Kebijakan tersebut tertuang dalam Surat Edaran Bupati Sambas Nomor 400.3.1/26/DISDIKBUD Tahun 2026 yang ditandatangani Bupati Sambas Satono pada Rabu (26/08/2026). Langkah itu diambil untuk mengurangi risiko paparan asap terhadap peserta didik, pendidik, dan tenaga kependidikan.
Berdasarkan data Indeks Standar Pencemaran Udara (ISPU) per 26 Agustus 2026, kualitas udara di Sambas tercatat berada pada kategori tidak sehat. Kondisi tersebut menjadi dasar Pemkab Sambas melakukan penyesuaian kegiatan pembelajaran.
“Pelaksanaan kegiatan belajar mengajar dialihkan menjadi Belajar dari Rumah (BDR)/daring terhitung mulai tanggal 27 sampai dengan 28 Agustus 2026,” demikian bunyi ketentuan dalam surat edaran tersebut.
Kebijakan BDR berlaku bagi satuan pendidikan jenjang pendidikan anak usia dini (PAUD), taman kanak-kanak (TK)/raudatul athfal (RA), sekolah dasar (SD)/madrasah ibtidaiyah (MI), serta sekolah menengah pertama (SMP)/madrasah tsanawiyah (MTs), baik negeri maupun swasta.

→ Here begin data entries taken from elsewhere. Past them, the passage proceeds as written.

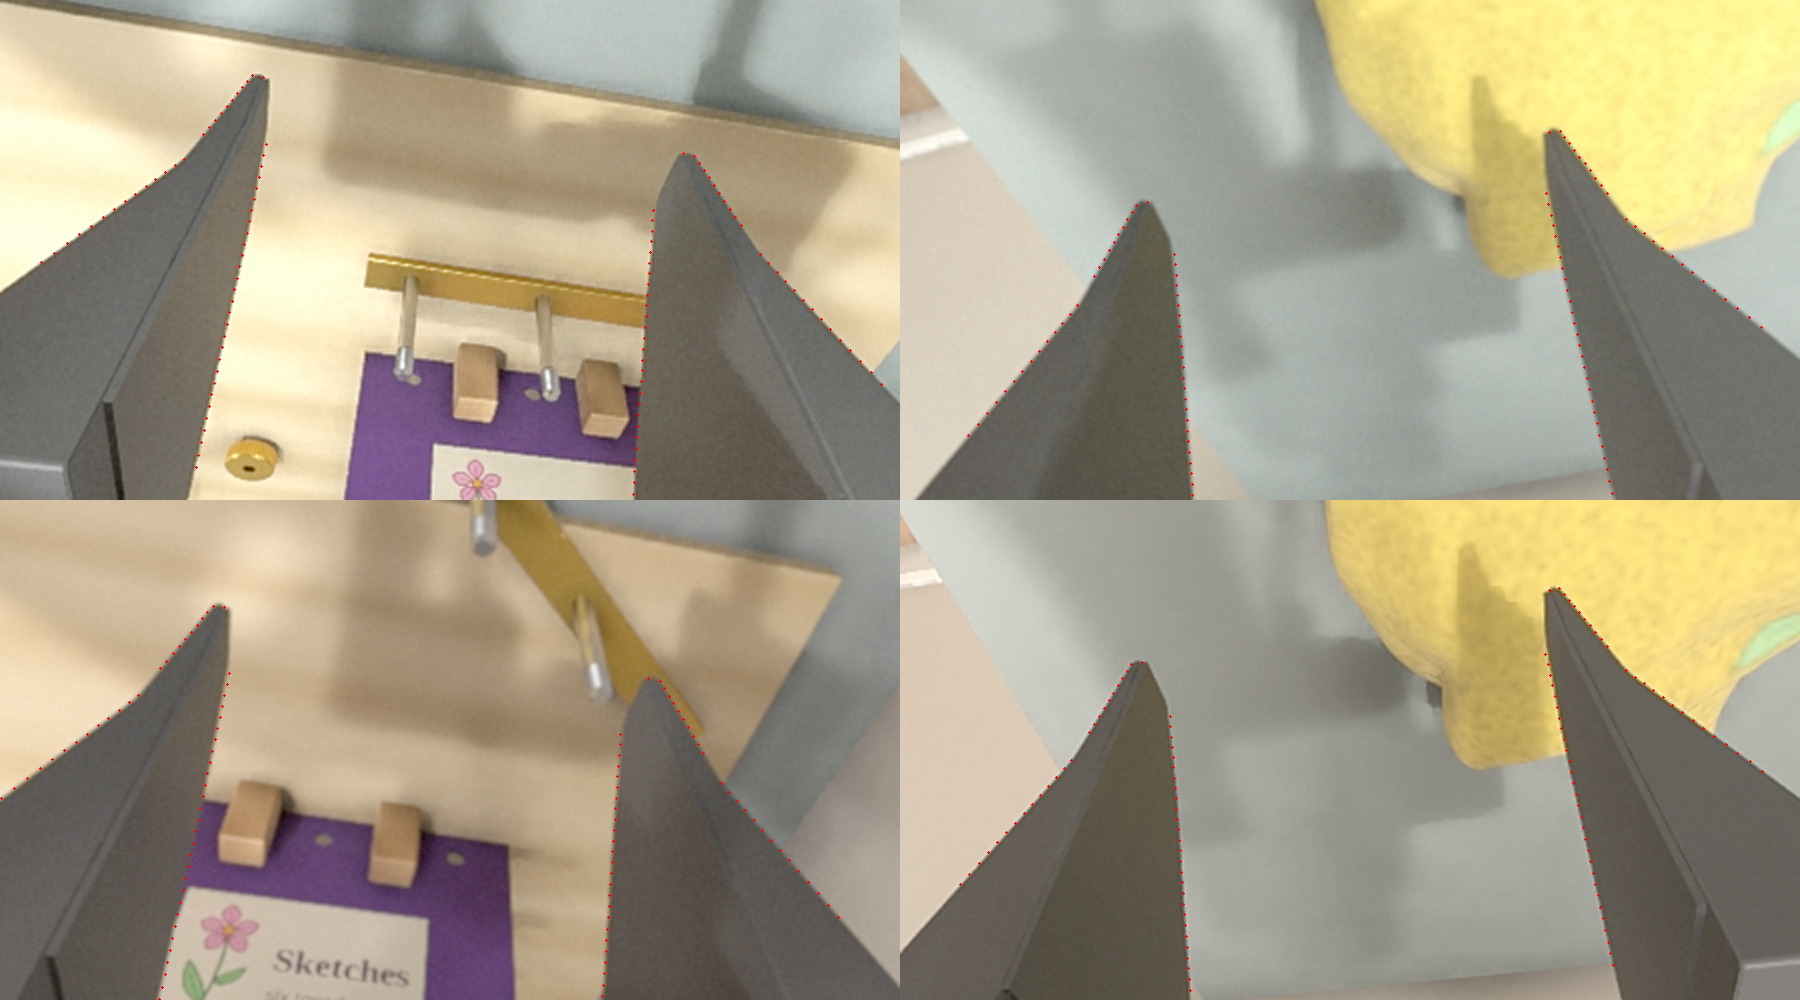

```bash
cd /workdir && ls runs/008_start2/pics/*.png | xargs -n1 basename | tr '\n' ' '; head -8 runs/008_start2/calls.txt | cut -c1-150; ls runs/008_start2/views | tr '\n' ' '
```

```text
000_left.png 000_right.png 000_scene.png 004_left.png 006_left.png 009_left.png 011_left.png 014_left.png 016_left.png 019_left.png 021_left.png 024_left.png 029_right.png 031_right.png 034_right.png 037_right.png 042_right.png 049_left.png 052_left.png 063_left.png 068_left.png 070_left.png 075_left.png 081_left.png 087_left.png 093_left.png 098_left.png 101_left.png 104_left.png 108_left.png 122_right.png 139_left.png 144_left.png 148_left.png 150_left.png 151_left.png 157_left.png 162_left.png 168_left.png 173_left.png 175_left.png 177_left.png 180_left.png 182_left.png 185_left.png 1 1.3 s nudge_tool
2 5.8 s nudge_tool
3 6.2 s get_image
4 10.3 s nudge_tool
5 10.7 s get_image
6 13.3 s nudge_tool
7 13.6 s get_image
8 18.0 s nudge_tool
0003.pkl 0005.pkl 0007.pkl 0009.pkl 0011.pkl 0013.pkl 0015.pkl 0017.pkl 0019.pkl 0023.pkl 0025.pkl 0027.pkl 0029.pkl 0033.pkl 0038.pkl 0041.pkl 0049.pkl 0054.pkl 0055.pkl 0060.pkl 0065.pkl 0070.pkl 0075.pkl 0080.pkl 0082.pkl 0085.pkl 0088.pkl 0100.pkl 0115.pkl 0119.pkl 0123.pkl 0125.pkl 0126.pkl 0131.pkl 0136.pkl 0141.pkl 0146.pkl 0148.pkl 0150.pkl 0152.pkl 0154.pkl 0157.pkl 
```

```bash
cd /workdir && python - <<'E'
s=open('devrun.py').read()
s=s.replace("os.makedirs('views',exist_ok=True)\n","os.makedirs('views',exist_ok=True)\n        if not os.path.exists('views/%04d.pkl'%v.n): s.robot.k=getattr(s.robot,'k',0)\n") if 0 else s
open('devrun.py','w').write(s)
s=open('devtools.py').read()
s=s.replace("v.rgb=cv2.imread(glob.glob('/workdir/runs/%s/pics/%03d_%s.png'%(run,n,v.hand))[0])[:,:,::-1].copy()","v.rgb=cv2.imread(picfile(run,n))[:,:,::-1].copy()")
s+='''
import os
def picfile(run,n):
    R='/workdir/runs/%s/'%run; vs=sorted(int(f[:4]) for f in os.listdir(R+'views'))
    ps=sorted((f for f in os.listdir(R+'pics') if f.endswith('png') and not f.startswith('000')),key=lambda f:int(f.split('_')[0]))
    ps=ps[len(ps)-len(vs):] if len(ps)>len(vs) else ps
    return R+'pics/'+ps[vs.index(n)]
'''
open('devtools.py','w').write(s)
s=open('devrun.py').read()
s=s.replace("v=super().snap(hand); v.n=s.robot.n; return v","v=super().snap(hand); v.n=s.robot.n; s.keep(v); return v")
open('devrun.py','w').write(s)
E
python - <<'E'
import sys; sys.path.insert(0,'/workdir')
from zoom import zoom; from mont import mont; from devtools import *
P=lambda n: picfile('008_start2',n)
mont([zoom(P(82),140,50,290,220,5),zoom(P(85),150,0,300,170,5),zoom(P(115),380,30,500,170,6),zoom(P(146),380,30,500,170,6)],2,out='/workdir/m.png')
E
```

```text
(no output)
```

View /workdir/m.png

Meski peserta didik mengikuti pembelajaran dari rumah, kepala sekolah, guru, dan tenaga kependidikan di sekolah negeri tetap diwajibkan bekerja sesuai ketentuan jam kerja aparatur sipil negara (ASN). Selama berada di lingkungan sekolah, mereka juga diwajibkan menggunakan masker dan menerapkan protokol kesehatan.
Guru diminta menyiapkan pembelajaran jarak jauh melalui berbagai sarana daring, antara lain Zoom, grup WhatsApp, maupun media pembelajaran lainnya. Materi dan metode pembelajaran juga diminta disesuaikan agar tidak memberikan beban berlebihan kepada peserta didik.
Namun, sekolah yang berada di wilayah yang tidak terdampak asap karhutla masih diperbolehkan melaksanakan pembelajaran tatap muka. Sekolah tersebut harus menyampaikan laporan kepada Dinas Pendidikan dan Kebudayaan (Disdikbud) Sambas dengan melampirkan foto serta data kualitas udara di wilayah masing-masing.
Sekolah yang tetap melaksanakan pembelajaran tatap muka juga diwajibkan menghentikan seluruh aktivitas di luar kelas sampai kualitas udara kembali memenuhi kriteria sehat berdasarkan ISPU. Selain itu, sekolah diminta mengurangi waktu istirahat dan jam pelajaran serta mewajibkan penggunaan masker bagi seluruh warga sekolah.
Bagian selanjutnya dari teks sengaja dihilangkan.